Выбрать главу

Задумался Алексей-пограничник. А тут — но­вая станция. «Город Иркутск! — кричат в окош­ко парни и девушки.— Пересадка на Падун-порог. Выходите, у кого руки крепкие, совесть чистая!»

Решил Алексей-пограничник и сошел с поезда выручать Ангару! Тут и сказке конец».

А вот текст письма, которое прислал Алексей Баулину:

«Здравия желаю, товарищ капитан третьего-ранга! Не сердитесь, что я так долго вам не пи­сал. До материка мы добрались без особых приключений. Правда, в Охотском море попали в хороший шторм, баллов на девять. Капитан объявил аврал по закреплению груза на верх­ней палубе. Мы, бывшие пограничники, рабо­тали как положено. Особенно старался Милешкин.

Вот я написал «бывшие пограничники» и даже сам не поверил: неужели я — «бывший»? Нет, Николай Иванович, никогда я не буду «бывшим». Всегда и везде, пока жив, буду погранич­ником.

Теперь хочу написать Вам о самом главном.

В Николаевске, в порту, мы встретили демоби­лизованных солдат и сержантов из Таманской дивизии. Они ждали «Дальстрой». Начались взаимные расспросы: «Куда едете?» Оказывает­ся, таманцы — их двести человек! — сговорились еще с полгода назад поехать по призыву партии на Дальний Восток. И вот с комсомольскими пу­тевками они спешат на Южный Сахалин строить дороги и шахты.

В Хабаровске на вокзале играл оркестр, было полно народу, со знаменами, с плакатами. Встречали только что прибывший скорый поезд. (Между прочим, среди ребят и девчат Петро Левчук встретил знакомых из своей Одессы.)

В Чите нам повстречался новый поезд с за­пада, тоже с комсомольцами. И опять демобили­зованные — матросы и старшины из Севастополя. Спрашивают: «Куда загребаете?» — «По до­мам», отвечаем. «А мы всей боевой частью взяли курс на якутские алмазные россыпи».

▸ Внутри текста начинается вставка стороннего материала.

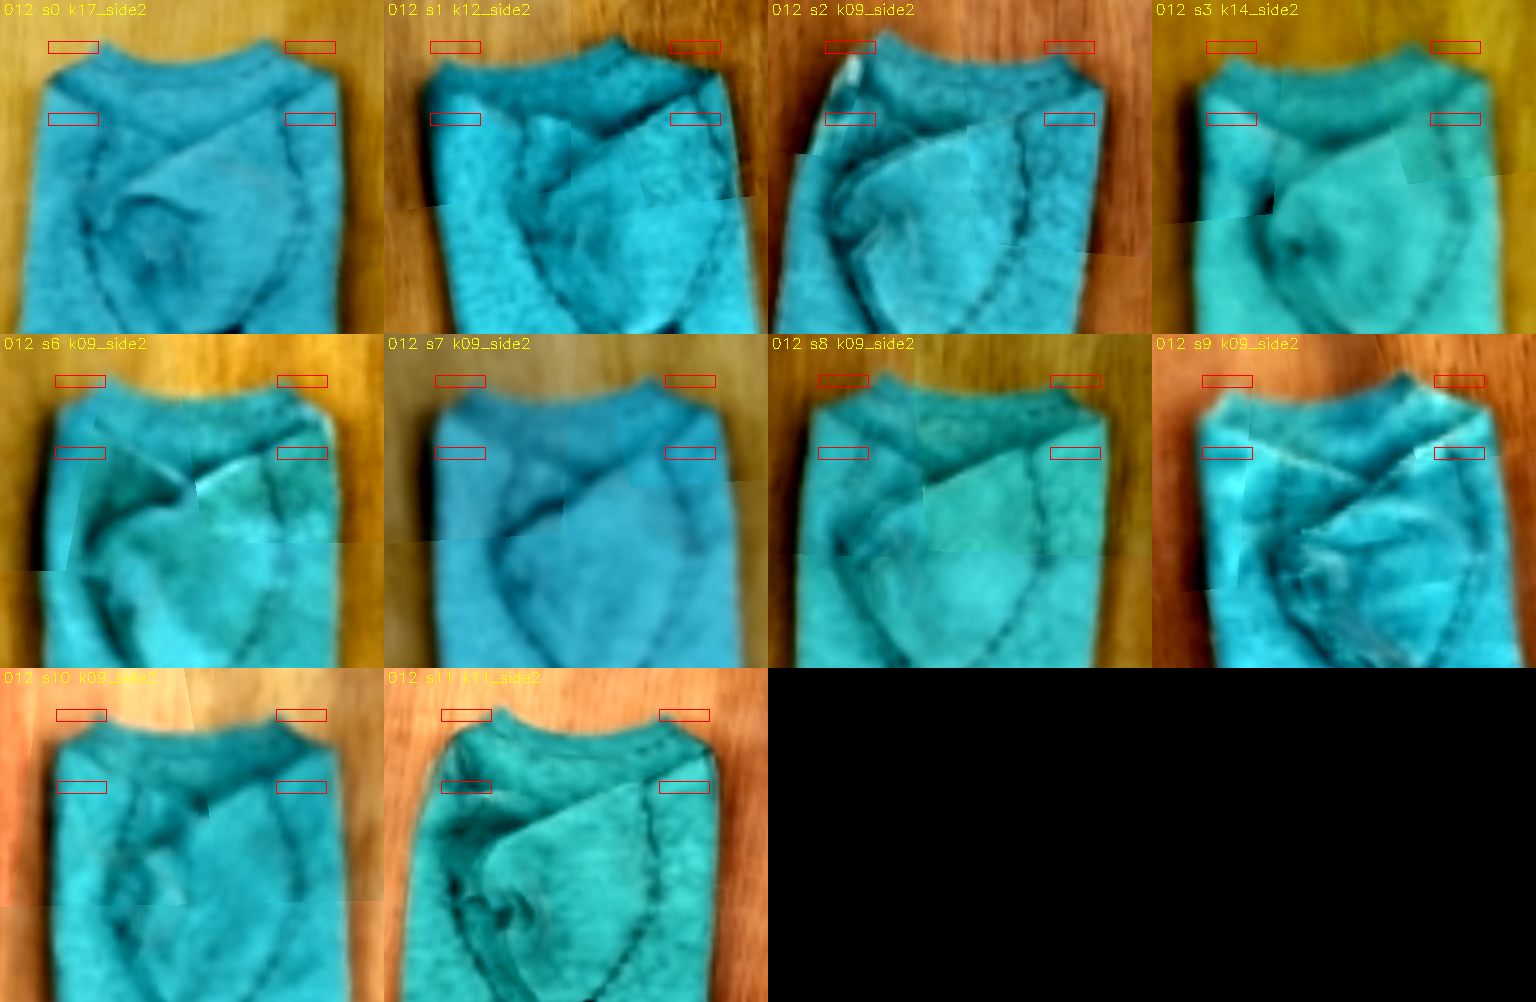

Тут у нас такое началось! «Запад на восток подался, а восток катит на запад — непоря­док! — кричит Левчук.— Встречные перевозки!» — «Рак пятится назад, а щука тянет в воду!» — попробовал было Милешкин пошутить. Его прямо заклевали.

Словом, Николай Иванович, в Иркутске душа моя не выдержала. Пожелал я нашим ребятам дальнейшего счастливого плавания, а сам свер­нул с курса на север к Падунским порогам. В обкоме комсомола мне все документы офор­мили за полчаса и включили меня в группу ленинградцев и горьковчан, которая едет на строительство Братской гидростанции. Одоб­ряете?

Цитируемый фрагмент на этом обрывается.